いや、私が何か考えてるなんて思ってもいないのよ」
ロバートは必死でアディヤにかける言葉を探そうとしている。
「違うんだ。違うんだ」
「私はあなたのペットでもアクセサリーでもない」
「・・・ゴメン。君を誰にもとられたくなくて」
「は?」
「美しい君を皆が狙ってた。君が私だけを頼るようにしたかった」
「キモチワル」
ロバートは完全に項垂れている。
「私のこと信用していないってことよね」
「・・・違う。

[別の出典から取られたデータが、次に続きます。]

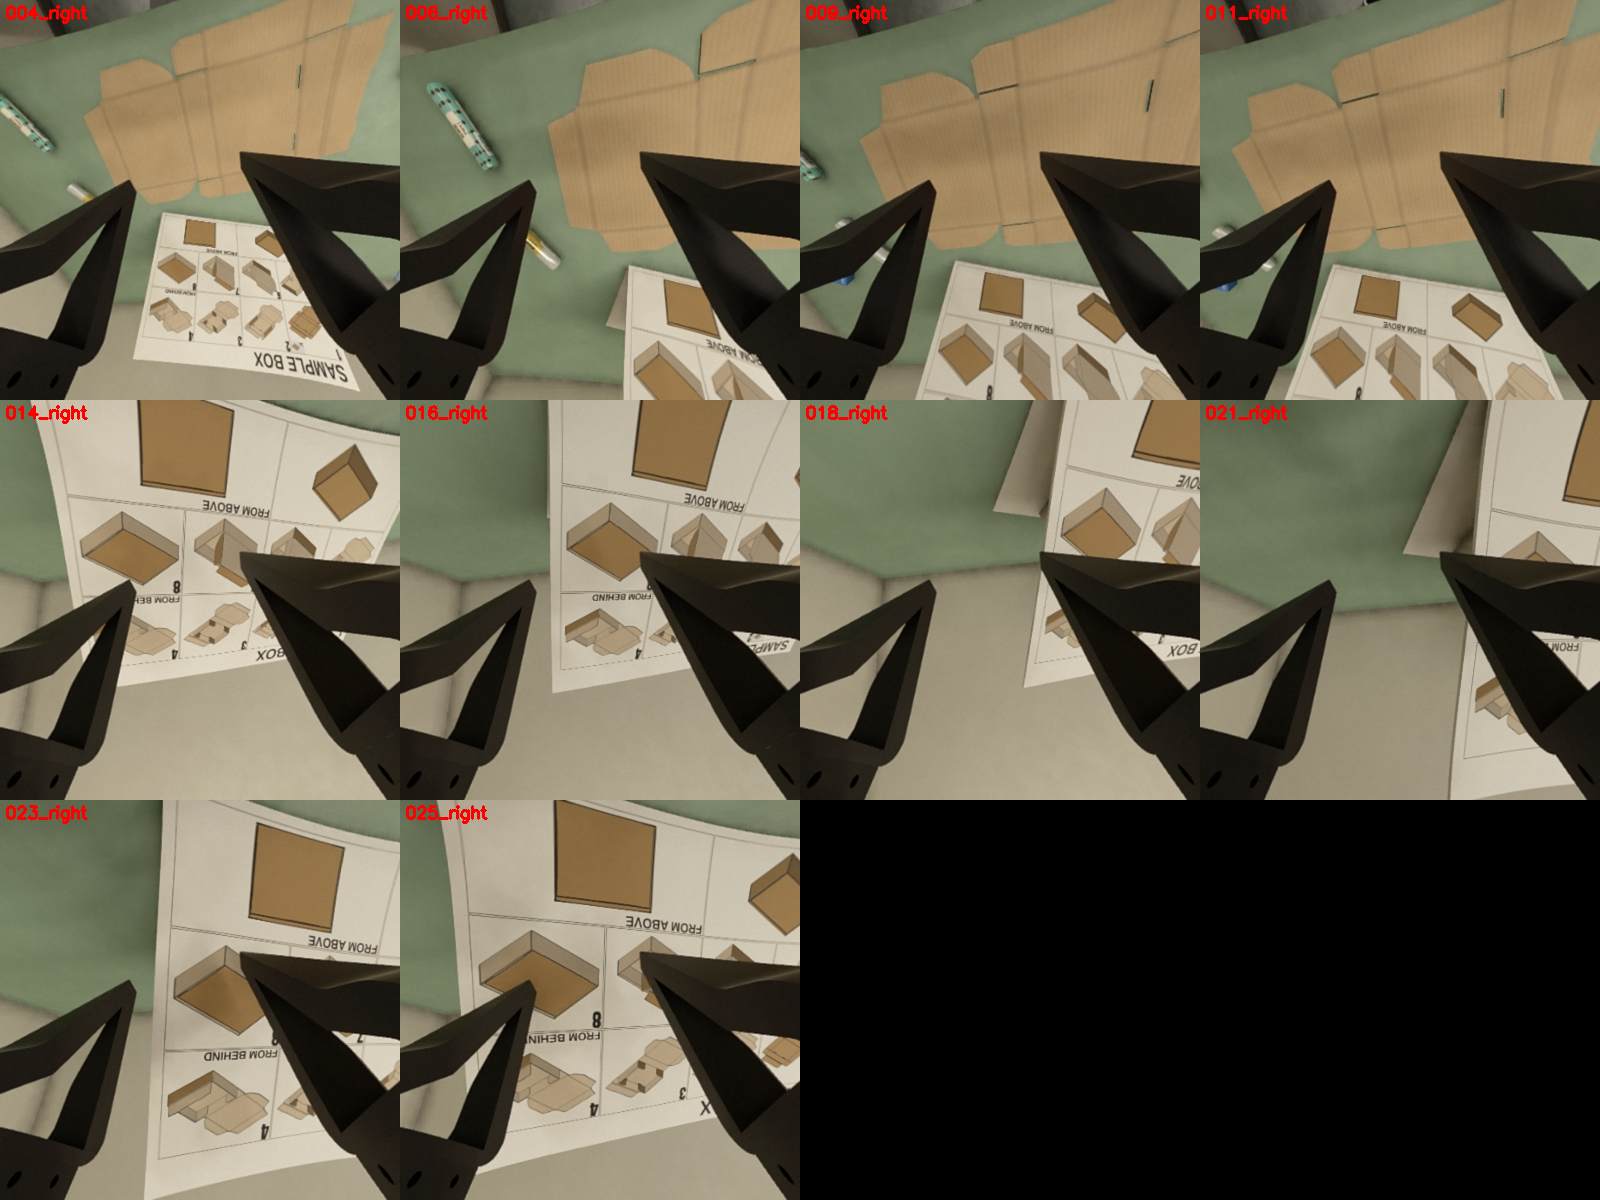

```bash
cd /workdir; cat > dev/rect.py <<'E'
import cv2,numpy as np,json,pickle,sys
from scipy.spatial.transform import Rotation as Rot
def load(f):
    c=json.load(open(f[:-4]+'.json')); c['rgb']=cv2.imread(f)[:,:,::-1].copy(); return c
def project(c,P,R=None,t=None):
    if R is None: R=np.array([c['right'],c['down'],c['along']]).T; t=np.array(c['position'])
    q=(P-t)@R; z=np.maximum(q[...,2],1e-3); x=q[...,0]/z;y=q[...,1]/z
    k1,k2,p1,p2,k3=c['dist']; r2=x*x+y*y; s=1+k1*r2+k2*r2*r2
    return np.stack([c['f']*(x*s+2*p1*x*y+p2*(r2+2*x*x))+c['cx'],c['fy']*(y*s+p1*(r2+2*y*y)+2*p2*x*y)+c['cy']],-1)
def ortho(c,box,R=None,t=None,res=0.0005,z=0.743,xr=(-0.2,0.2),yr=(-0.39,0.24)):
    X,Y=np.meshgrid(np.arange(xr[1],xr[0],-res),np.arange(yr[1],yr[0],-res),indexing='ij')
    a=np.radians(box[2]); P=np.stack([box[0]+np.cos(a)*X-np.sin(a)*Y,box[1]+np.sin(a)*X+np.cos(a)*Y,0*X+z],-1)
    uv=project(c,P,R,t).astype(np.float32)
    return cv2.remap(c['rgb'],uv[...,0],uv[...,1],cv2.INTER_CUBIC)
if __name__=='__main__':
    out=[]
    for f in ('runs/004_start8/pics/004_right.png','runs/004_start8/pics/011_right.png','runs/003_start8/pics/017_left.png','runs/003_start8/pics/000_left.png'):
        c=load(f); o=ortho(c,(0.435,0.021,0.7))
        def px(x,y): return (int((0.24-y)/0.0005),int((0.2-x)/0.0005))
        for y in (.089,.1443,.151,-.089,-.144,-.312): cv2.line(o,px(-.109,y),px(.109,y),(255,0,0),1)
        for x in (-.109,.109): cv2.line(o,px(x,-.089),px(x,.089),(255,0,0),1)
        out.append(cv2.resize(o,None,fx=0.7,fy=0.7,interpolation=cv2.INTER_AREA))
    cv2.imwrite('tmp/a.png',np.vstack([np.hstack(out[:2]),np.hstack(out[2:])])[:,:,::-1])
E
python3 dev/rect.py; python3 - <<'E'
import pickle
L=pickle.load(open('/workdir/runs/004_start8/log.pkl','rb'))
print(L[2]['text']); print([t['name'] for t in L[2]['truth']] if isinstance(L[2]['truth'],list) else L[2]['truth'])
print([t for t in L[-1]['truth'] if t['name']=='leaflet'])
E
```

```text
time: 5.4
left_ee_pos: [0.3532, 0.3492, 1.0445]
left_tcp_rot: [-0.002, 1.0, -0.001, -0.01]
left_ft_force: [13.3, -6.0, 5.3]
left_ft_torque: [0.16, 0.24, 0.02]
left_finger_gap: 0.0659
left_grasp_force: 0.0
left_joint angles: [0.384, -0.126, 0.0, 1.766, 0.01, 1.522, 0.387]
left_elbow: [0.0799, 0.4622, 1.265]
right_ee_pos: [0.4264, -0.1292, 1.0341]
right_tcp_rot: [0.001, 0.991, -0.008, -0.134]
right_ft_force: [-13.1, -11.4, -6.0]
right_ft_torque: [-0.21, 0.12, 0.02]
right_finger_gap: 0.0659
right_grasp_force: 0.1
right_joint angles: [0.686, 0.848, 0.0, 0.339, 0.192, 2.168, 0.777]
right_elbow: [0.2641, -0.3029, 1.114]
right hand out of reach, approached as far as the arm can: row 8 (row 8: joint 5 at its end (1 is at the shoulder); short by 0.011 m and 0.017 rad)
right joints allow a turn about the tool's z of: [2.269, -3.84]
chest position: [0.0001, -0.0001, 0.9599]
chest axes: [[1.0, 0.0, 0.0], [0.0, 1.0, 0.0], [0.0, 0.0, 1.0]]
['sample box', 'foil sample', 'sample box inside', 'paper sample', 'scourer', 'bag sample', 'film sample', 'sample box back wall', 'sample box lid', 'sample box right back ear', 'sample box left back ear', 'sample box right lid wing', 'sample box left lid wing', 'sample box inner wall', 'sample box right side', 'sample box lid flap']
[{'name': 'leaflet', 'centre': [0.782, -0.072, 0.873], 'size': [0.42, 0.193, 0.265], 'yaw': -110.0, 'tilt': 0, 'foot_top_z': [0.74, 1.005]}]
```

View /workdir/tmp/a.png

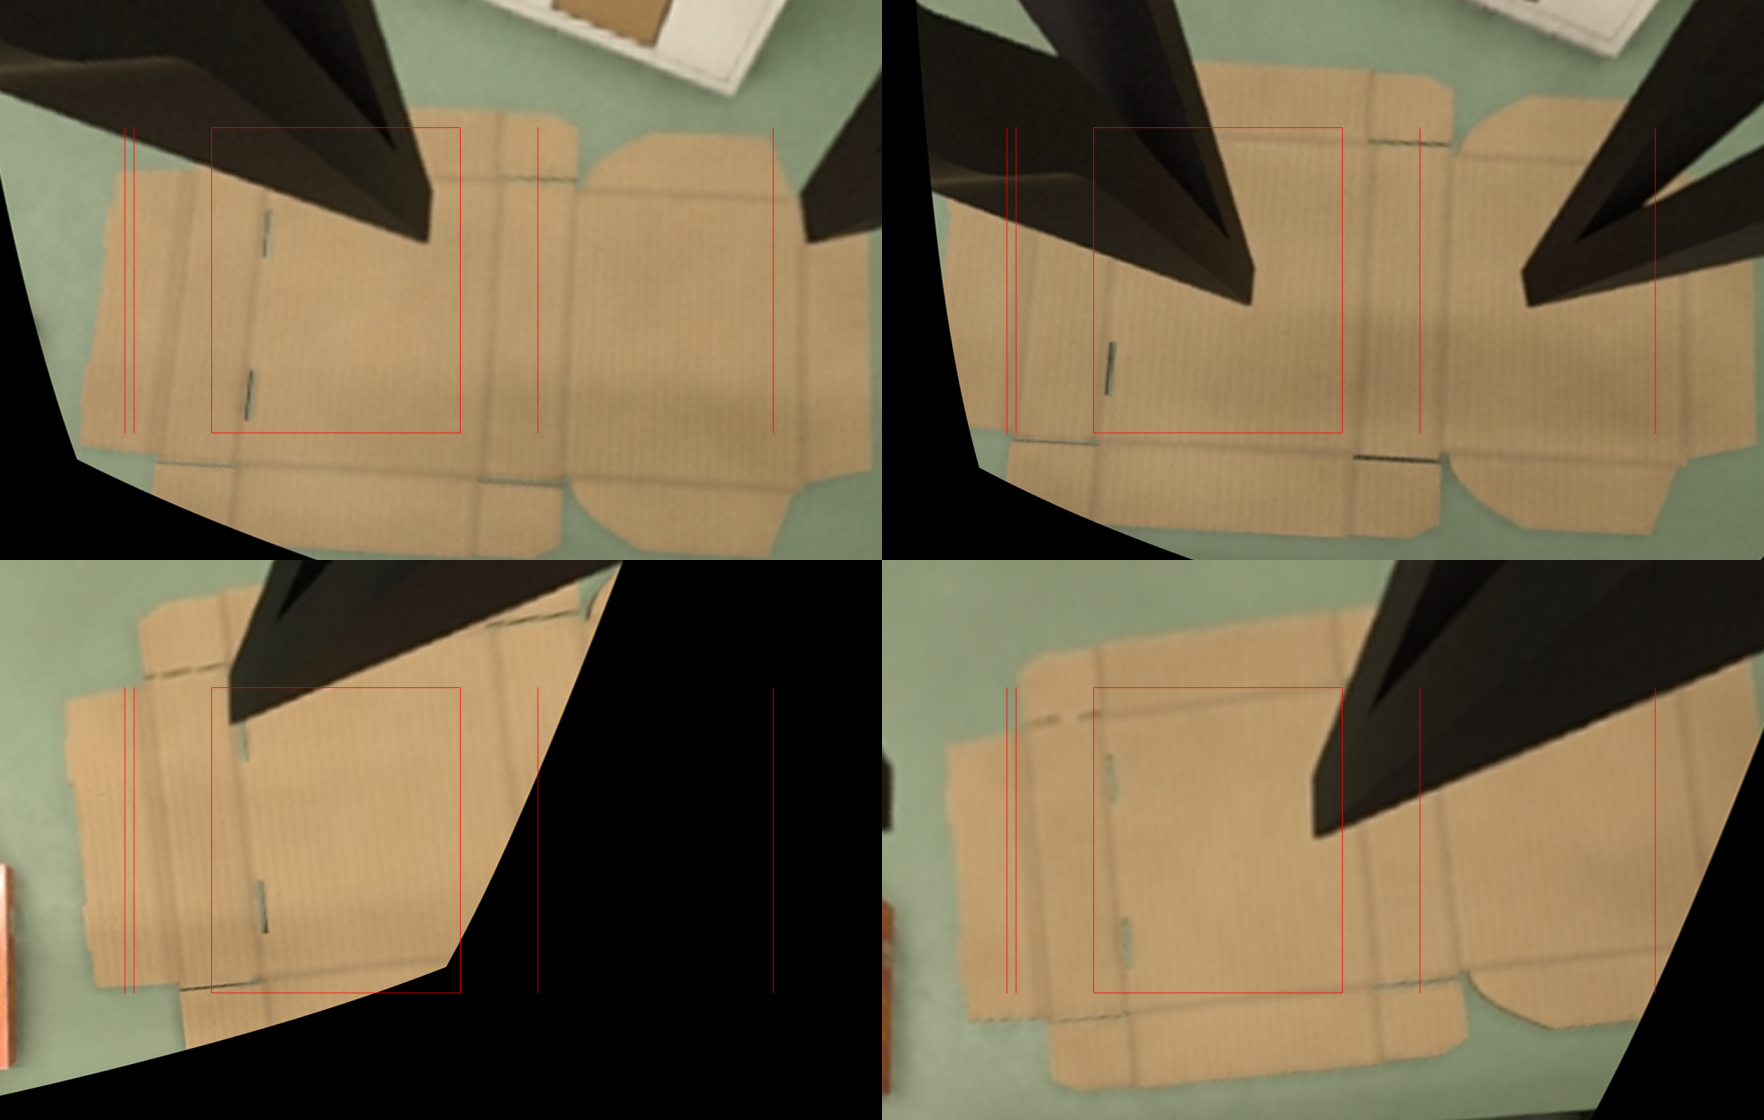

違うんだ。
私は君にできうる全てを与えてやりたかたった。君を幸せにしたかった。
ニレルを復興させるのには金が必要だったから、必死で働いた。
君の故国の為に力を尽くせば君が喜んでくれると思ったんだ」
「・・・私は何も知らされないまま。
久しぶりに戻ってきたら、皆嬉しそうにあなたに感謝の言葉を捧げるの。
それは喜ばしいことだし、ここまでしてくれたあなたに感謝もしてる。
だけど、私は何も知らされなくて、・・置いてきぼりで、・・・帰ってきたら町はキレイになっていて、あの戦乱で破壊された痕跡もなくなっていて、・・・・それは良い事に違いないけど、・・・楽しい思い出もツライ記憶も全部一緒に片付けられてしまったみたいよ。
皆、歩きだしてるのに、私だけ変われない。
・・・やっと帰って来たって思ったのに、やっぱりここにも私の居場所は無い」
アディヤはワーッと声を上げて泣き出した。
ロバートはアディヤを抱きしめた。
逃げられないようにきつく。
「ゴメン、ゴメン」
と繰り返しながらロバートも泣いていた。